Thanks BC.  I am still thinking resolve would be best, my only hold up is my computer.  It just does not have the juice needed. 

I was looking at the new MacBooks; mine is almost 3 years old and could be do for an upgrade.  You think the new release would be worth it?


Yes I do, but it's on the limit.  You can configure it to $3700 if you buy refurbished.   I looked at one last night and man are they skinny.   Obviously I couldn't load software at the apple store (I thought about it) but didn't have any files on me anyway.

You'll probably have to run resolve in a proxy mode when working, then switch over to full for conforming but you have to do that with most machines and nearly all software suites.     Doing 4k in post, especially raw is not for the faint of heart.

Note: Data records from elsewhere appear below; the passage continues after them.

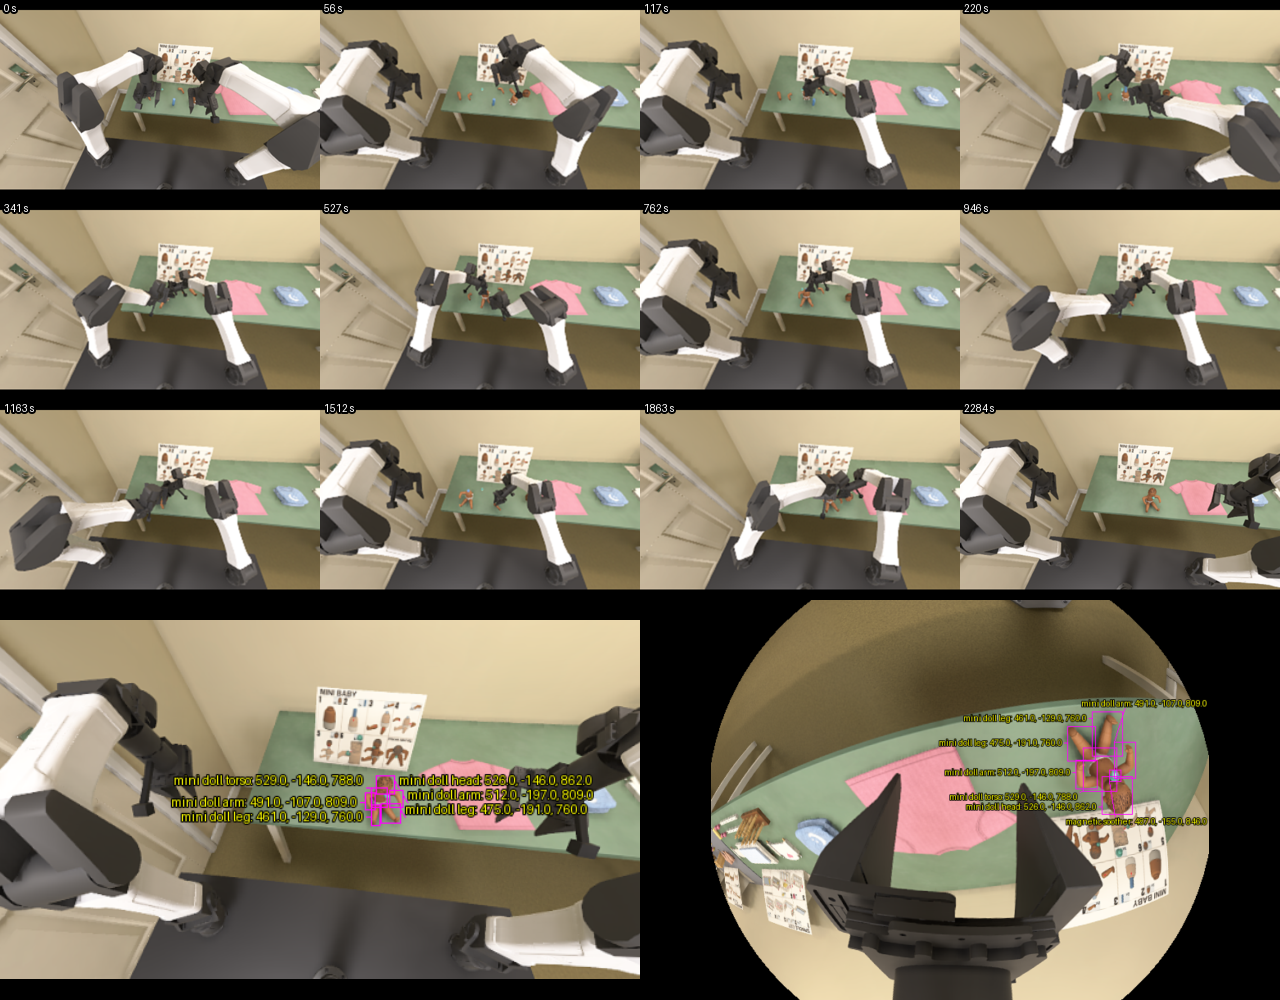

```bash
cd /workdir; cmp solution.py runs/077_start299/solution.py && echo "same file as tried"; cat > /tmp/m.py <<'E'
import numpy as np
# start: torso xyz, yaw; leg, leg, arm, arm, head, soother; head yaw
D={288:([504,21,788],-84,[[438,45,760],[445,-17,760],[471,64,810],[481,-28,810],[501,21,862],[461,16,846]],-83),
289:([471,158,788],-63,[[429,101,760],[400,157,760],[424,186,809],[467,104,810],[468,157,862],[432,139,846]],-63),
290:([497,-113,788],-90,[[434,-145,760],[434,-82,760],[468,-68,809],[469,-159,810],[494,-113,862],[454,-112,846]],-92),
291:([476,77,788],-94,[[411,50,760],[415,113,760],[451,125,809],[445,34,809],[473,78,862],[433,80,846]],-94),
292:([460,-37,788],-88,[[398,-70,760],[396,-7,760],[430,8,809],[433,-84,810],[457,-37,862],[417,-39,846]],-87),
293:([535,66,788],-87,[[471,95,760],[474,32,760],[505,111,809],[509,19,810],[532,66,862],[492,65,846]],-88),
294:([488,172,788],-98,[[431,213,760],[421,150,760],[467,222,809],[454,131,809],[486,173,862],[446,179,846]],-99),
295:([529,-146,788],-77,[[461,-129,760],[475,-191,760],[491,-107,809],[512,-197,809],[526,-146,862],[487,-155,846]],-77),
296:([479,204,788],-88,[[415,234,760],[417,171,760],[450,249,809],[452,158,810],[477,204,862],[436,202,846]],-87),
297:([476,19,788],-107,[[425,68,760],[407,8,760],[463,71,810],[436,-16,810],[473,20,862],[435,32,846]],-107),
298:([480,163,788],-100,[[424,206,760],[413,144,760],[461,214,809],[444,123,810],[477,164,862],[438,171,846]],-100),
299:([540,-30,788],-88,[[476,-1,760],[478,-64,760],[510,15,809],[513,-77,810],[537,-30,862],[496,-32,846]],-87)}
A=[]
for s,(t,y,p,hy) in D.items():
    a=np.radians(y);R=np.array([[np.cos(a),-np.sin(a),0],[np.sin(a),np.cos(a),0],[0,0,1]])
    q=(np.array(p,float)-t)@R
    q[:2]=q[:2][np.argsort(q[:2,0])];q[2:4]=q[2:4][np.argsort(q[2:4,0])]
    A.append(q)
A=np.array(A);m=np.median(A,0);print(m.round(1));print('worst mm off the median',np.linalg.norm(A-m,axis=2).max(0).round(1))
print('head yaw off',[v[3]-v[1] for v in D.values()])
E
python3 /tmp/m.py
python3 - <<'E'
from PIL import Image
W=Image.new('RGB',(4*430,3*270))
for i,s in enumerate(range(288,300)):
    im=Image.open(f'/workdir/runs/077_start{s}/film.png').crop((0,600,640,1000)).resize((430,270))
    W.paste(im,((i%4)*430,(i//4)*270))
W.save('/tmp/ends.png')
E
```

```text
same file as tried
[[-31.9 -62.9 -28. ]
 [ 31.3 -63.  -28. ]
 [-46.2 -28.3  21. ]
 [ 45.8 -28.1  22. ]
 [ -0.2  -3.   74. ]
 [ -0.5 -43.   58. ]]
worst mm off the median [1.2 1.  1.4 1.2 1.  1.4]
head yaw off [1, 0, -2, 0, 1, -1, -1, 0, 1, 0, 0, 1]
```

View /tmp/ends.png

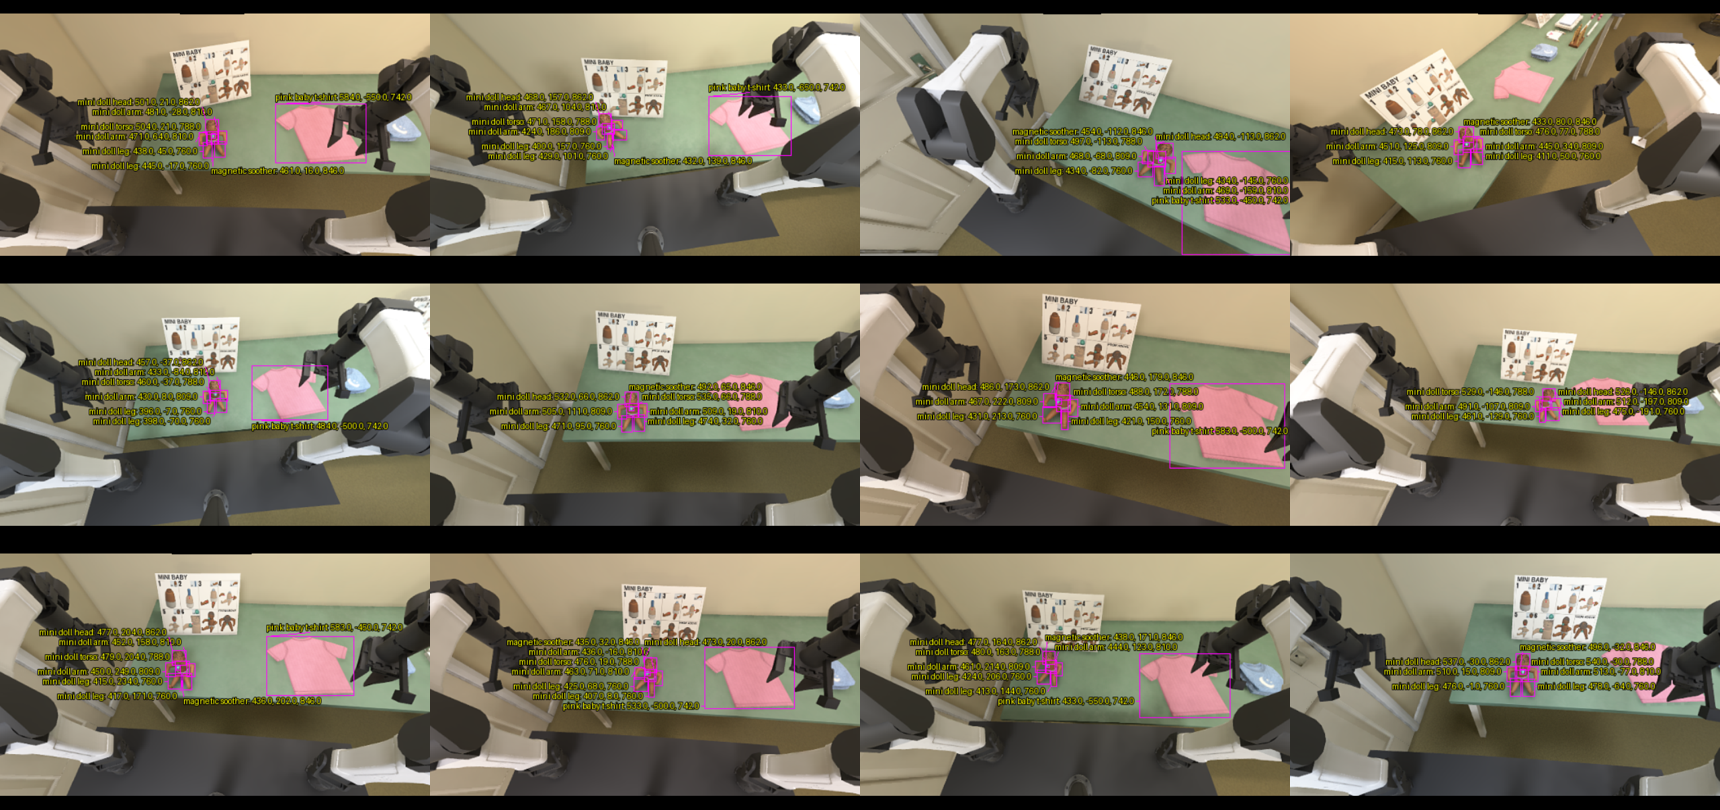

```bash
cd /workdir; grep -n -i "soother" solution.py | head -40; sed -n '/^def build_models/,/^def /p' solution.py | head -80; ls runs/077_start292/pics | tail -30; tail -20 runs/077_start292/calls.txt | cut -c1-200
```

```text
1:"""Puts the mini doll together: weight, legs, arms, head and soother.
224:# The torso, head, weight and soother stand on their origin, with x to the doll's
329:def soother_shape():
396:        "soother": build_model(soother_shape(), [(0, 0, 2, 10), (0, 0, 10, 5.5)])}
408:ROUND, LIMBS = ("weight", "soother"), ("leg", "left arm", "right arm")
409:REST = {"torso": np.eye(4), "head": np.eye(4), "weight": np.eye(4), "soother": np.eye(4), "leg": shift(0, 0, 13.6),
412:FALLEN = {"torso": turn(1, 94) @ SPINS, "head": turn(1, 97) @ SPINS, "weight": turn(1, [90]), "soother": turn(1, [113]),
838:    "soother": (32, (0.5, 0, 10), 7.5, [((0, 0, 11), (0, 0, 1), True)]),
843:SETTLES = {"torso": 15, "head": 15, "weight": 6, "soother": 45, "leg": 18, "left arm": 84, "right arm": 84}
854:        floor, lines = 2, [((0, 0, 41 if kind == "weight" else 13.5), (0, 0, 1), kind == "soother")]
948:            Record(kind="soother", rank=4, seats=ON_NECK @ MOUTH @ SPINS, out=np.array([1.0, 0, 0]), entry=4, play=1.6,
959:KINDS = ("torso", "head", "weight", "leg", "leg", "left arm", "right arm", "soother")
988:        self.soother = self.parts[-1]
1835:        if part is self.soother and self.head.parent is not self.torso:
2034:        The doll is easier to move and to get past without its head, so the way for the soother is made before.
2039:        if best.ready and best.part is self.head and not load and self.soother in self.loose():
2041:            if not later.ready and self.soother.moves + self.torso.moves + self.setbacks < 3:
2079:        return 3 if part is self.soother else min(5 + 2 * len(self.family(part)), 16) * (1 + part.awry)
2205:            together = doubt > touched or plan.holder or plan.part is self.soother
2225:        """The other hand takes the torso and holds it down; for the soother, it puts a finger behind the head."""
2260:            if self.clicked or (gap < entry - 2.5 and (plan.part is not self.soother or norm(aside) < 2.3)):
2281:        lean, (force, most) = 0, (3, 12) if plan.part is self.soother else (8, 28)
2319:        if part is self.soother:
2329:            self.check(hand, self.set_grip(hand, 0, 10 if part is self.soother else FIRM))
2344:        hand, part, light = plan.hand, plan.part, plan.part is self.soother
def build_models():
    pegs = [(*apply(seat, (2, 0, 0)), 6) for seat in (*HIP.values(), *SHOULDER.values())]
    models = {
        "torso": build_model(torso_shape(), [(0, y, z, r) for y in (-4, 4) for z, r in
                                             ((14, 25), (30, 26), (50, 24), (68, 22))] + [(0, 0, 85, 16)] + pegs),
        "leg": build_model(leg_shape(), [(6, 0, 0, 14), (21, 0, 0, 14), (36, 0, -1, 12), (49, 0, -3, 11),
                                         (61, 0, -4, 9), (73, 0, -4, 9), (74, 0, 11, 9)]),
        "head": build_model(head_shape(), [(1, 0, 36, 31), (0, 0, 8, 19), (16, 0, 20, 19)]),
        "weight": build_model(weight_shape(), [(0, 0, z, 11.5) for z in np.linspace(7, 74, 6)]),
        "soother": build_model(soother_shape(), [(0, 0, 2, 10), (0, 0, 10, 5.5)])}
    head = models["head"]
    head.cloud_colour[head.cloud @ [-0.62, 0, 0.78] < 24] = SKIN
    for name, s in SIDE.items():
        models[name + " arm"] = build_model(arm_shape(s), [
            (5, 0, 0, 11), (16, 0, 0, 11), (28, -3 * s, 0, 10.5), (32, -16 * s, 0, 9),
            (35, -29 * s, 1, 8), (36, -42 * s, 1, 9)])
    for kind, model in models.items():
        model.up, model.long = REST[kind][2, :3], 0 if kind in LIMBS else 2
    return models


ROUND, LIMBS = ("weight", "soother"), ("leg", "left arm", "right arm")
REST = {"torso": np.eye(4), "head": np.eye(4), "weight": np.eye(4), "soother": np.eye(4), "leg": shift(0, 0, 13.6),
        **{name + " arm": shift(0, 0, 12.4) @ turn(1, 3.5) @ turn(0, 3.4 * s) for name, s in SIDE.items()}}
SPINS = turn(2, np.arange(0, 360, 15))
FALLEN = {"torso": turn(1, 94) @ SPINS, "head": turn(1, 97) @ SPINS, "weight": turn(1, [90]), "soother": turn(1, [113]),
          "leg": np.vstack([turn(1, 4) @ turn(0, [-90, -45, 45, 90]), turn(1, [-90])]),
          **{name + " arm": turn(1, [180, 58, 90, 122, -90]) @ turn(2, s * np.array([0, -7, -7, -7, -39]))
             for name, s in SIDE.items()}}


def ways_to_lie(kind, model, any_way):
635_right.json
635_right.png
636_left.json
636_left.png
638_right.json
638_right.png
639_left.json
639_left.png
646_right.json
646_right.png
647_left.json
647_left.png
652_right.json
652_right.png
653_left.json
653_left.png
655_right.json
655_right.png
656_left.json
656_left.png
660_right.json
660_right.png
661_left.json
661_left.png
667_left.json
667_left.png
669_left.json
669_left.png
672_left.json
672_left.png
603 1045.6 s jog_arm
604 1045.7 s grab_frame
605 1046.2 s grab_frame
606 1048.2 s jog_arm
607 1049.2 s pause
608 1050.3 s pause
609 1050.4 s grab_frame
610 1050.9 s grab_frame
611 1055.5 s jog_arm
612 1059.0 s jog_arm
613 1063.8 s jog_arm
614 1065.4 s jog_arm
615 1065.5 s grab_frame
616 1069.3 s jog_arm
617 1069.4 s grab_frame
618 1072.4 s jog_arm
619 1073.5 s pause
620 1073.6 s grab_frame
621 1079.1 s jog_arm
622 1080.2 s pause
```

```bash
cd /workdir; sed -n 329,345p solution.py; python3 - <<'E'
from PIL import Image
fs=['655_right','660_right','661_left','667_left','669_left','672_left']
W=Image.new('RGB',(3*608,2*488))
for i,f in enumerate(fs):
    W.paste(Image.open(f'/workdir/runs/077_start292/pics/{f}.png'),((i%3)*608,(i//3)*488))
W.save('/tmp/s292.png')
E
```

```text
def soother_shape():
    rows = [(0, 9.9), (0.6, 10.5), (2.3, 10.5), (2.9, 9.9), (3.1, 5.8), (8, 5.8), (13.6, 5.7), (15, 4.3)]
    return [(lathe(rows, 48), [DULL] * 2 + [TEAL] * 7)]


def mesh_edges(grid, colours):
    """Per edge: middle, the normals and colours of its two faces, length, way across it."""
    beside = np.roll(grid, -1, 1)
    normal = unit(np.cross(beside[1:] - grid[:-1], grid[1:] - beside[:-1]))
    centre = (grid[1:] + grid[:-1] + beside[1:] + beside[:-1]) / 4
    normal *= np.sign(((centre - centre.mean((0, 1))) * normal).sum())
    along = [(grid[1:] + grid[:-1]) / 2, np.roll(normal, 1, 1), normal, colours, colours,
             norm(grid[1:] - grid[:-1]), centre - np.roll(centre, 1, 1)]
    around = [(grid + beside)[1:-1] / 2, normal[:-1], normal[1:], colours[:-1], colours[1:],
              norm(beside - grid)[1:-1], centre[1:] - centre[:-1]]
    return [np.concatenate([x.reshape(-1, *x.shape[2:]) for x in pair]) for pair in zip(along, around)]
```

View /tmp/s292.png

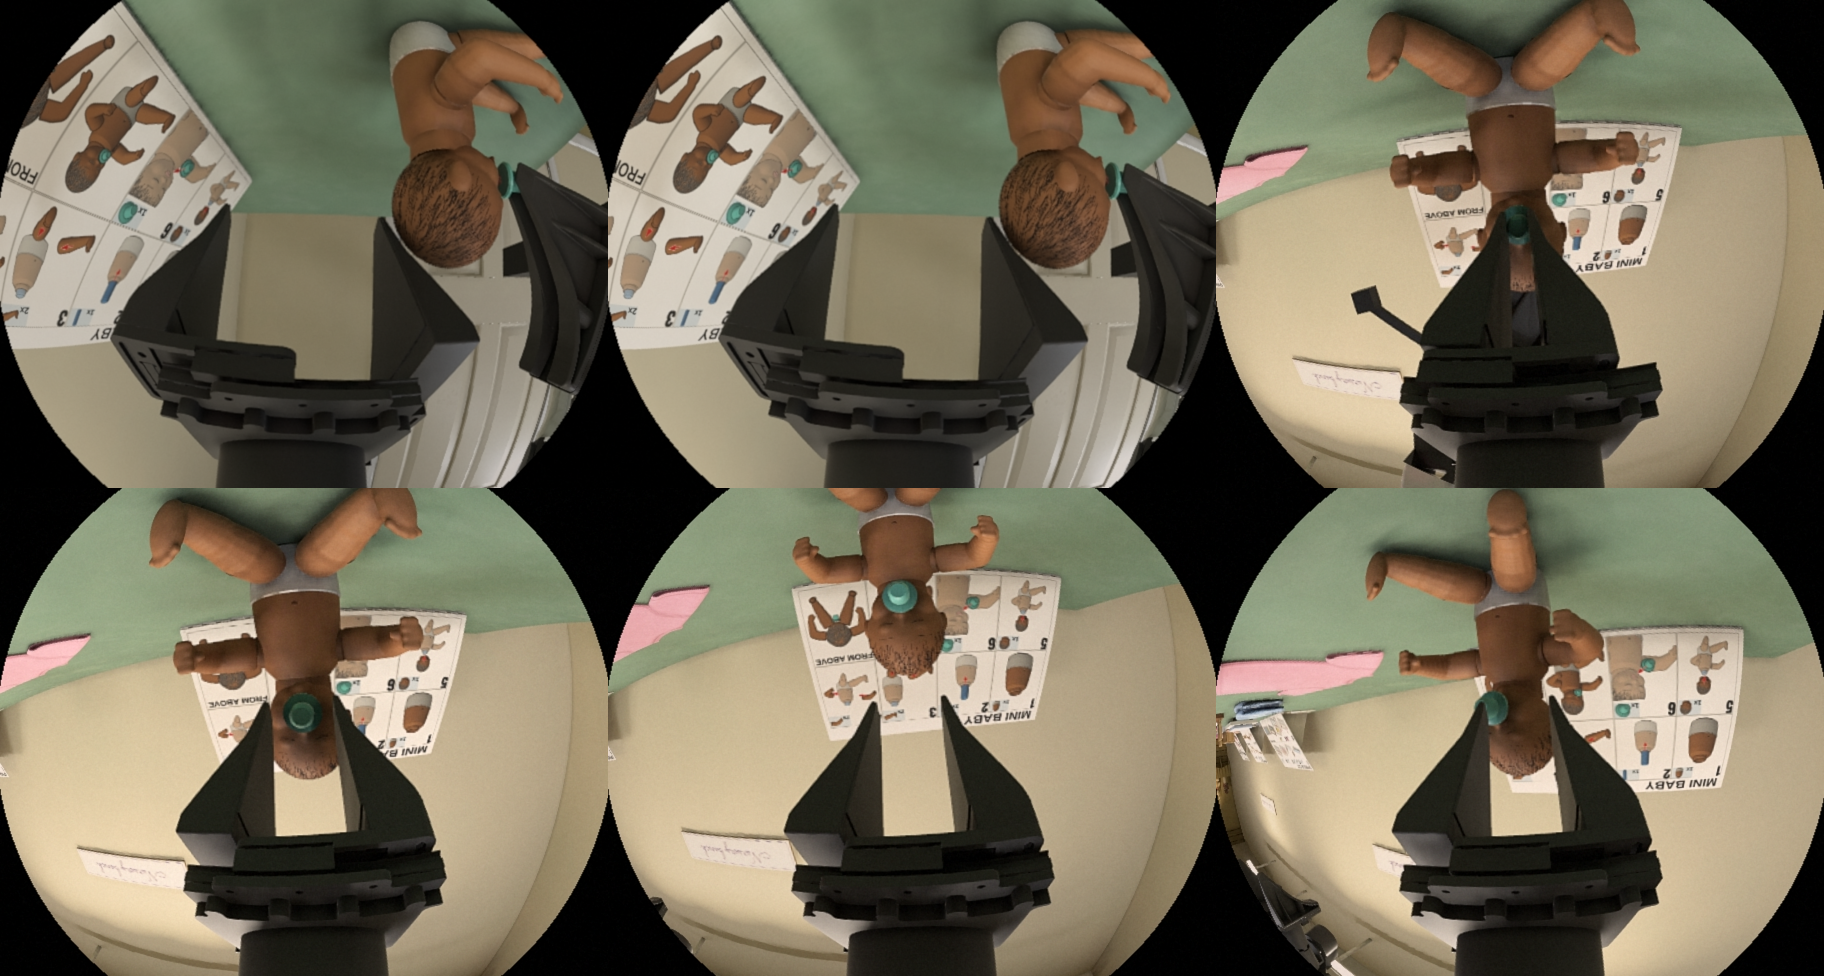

If you have a 2010 or 2012 5,1 silver mac these guys in London can bring it up to speed for about $3,500 and you'll need a usb 3 card to run fast external drives.

https://create.pro/

P.S. I understand shooting 4k to stop alaising and moire but all 4k is not created equal.  In my view RED, BM and obviously Arri looks like film stock so it doesn't have that hard crisp video look like some cameras, though post work changes everything.   

In fact most of the movies you've seen for years have been shot on 2.7k open gate Arri's, so I'm not that over excited about 4k viewing, though what I think doesn't matter, it's what the client thinks.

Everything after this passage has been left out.